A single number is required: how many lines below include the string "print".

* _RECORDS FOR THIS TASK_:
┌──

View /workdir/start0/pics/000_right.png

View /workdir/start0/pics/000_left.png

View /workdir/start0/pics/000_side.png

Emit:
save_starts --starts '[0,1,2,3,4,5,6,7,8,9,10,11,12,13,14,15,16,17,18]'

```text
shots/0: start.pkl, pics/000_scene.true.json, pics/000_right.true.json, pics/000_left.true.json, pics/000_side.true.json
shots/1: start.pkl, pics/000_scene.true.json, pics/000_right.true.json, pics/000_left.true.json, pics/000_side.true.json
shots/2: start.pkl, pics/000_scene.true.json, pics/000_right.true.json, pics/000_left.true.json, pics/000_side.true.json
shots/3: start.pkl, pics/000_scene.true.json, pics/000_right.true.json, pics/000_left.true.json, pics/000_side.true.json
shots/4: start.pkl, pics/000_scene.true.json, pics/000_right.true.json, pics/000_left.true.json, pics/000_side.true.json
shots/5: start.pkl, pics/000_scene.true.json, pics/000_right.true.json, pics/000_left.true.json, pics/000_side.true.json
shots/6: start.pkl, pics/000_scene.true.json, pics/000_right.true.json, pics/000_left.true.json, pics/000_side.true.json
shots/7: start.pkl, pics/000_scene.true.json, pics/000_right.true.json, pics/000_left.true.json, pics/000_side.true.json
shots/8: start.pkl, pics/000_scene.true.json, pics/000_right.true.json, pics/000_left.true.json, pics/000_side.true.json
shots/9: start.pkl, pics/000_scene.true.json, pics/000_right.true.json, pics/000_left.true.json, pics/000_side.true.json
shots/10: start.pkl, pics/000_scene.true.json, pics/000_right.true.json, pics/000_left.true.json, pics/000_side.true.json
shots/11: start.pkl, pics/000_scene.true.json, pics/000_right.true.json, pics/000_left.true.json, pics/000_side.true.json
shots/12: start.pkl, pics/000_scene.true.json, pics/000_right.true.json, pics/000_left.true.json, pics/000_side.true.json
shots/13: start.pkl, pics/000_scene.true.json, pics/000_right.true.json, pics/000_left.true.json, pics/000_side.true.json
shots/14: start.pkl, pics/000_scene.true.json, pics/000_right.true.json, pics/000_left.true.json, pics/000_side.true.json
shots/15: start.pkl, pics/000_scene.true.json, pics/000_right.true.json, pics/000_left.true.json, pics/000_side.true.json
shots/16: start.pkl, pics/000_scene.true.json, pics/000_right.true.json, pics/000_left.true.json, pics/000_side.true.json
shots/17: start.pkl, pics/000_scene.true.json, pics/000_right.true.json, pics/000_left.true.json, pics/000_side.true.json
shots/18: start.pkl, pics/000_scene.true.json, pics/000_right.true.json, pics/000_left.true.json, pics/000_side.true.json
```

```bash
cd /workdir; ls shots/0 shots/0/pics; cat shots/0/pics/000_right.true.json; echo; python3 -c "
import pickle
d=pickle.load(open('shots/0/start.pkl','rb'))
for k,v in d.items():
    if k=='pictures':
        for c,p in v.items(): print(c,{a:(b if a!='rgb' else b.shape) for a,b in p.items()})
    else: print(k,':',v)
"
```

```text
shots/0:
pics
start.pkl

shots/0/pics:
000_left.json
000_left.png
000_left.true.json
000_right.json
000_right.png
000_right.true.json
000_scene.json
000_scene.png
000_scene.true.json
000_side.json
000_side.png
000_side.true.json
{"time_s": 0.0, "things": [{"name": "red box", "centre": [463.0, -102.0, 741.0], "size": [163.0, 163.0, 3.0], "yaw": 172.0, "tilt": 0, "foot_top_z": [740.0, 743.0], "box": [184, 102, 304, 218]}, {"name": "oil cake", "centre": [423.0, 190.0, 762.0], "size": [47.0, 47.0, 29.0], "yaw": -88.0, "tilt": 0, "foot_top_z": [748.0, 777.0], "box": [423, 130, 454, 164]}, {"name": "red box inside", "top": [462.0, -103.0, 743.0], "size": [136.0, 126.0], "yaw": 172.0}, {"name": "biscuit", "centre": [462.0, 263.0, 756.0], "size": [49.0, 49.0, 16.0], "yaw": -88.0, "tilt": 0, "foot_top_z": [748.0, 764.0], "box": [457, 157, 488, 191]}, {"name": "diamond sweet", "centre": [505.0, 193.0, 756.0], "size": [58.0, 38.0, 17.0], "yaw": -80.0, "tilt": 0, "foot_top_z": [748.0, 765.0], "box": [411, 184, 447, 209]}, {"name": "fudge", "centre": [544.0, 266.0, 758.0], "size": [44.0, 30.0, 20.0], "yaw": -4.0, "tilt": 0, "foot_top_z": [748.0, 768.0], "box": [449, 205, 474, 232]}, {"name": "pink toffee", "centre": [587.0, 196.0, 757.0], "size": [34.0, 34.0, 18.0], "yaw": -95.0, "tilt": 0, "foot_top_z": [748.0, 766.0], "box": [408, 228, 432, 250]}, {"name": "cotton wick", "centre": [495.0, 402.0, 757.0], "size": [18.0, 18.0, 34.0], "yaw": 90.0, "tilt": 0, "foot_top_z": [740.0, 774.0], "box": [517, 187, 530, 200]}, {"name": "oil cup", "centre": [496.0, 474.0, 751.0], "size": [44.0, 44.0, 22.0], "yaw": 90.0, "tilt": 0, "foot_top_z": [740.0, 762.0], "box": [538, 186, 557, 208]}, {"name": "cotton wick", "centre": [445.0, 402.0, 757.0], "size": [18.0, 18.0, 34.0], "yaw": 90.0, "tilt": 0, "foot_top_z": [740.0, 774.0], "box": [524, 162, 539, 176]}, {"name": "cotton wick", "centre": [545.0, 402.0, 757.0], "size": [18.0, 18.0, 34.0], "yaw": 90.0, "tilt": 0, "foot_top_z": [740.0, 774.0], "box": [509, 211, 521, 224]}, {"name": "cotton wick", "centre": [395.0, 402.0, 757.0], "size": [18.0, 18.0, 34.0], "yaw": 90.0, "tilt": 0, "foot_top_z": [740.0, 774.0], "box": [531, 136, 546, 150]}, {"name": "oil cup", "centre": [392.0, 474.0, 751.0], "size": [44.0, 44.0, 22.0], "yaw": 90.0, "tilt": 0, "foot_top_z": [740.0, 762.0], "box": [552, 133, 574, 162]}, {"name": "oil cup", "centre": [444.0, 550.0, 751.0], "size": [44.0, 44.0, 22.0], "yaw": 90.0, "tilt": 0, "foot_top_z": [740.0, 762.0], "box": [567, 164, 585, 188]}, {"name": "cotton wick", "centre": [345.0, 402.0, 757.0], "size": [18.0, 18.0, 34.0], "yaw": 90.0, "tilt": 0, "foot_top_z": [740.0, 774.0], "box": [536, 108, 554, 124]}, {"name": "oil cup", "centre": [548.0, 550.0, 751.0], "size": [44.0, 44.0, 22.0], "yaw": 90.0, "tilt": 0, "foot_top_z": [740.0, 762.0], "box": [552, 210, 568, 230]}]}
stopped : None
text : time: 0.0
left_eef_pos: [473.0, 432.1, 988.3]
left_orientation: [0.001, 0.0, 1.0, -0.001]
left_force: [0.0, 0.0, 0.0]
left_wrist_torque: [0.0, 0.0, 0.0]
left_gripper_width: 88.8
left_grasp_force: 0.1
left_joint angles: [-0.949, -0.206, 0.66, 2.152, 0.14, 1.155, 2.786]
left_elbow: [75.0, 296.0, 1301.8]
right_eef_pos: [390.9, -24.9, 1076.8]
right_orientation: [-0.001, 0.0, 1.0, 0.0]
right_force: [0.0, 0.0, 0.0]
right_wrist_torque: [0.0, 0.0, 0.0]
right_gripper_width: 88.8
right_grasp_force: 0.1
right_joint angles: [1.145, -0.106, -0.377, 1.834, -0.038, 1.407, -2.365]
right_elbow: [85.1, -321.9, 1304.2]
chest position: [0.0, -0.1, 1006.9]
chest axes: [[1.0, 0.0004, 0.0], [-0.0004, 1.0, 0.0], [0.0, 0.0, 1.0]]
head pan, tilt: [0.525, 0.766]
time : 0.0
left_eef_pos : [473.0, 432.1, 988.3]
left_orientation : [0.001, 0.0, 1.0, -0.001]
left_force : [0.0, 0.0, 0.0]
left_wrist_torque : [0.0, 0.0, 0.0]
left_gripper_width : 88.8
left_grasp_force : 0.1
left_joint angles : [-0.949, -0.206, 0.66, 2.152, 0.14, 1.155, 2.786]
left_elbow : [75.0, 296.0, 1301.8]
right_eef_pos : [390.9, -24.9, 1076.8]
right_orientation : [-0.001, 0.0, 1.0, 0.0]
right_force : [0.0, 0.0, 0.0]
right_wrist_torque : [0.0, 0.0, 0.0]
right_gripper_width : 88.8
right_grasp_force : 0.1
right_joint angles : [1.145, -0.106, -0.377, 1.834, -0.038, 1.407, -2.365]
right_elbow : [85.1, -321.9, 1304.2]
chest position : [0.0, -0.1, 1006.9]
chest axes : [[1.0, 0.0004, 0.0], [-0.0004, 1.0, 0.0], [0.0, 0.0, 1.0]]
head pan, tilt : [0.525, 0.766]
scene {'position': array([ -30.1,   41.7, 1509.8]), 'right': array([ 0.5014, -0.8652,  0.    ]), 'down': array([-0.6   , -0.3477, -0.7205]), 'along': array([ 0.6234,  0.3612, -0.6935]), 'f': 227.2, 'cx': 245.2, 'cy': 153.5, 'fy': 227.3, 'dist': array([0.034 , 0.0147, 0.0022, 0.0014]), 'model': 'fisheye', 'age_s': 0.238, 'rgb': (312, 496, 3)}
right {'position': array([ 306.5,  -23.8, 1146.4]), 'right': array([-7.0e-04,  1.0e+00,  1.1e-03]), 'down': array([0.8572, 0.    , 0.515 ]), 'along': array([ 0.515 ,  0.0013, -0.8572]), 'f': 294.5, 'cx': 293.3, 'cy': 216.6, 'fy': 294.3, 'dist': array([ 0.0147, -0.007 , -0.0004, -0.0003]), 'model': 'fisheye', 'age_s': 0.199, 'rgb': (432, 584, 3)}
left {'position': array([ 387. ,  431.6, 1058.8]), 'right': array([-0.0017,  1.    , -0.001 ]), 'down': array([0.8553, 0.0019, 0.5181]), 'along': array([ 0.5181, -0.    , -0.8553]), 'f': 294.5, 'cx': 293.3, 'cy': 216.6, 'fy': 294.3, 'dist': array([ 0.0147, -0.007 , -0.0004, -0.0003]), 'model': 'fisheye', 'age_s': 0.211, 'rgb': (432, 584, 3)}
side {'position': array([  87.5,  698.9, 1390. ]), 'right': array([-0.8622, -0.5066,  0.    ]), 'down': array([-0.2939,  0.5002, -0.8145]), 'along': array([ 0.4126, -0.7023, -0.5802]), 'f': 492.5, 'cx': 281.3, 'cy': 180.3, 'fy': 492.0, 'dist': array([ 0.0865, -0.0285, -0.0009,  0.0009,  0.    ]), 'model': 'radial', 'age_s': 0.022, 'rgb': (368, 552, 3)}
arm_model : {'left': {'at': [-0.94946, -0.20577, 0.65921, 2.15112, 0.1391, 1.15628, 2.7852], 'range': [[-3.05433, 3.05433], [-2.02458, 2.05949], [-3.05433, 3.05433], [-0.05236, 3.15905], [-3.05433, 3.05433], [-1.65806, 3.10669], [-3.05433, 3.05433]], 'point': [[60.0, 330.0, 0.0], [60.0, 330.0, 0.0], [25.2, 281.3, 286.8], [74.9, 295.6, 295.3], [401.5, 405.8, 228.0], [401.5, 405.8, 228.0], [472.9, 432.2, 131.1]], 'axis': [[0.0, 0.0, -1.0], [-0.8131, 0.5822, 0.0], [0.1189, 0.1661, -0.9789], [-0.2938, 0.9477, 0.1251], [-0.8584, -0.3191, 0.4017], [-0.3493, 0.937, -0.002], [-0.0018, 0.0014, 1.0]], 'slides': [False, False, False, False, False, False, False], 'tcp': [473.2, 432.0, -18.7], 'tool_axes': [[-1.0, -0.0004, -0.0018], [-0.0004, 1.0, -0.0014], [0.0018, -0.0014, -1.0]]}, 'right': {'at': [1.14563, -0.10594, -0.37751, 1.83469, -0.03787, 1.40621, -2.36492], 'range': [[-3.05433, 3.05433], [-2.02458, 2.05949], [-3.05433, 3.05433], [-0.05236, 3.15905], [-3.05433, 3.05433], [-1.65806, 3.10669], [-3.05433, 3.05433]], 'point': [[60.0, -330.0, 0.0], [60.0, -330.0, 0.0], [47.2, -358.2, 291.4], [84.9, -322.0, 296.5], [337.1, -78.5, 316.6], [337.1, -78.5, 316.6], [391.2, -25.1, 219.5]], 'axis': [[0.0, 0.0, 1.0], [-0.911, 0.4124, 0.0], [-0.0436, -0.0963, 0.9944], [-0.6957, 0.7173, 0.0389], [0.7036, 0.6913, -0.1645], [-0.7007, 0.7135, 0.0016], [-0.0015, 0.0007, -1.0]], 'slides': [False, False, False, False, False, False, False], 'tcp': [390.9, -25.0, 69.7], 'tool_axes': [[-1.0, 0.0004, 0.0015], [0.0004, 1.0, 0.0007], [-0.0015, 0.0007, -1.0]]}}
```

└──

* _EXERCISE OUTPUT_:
2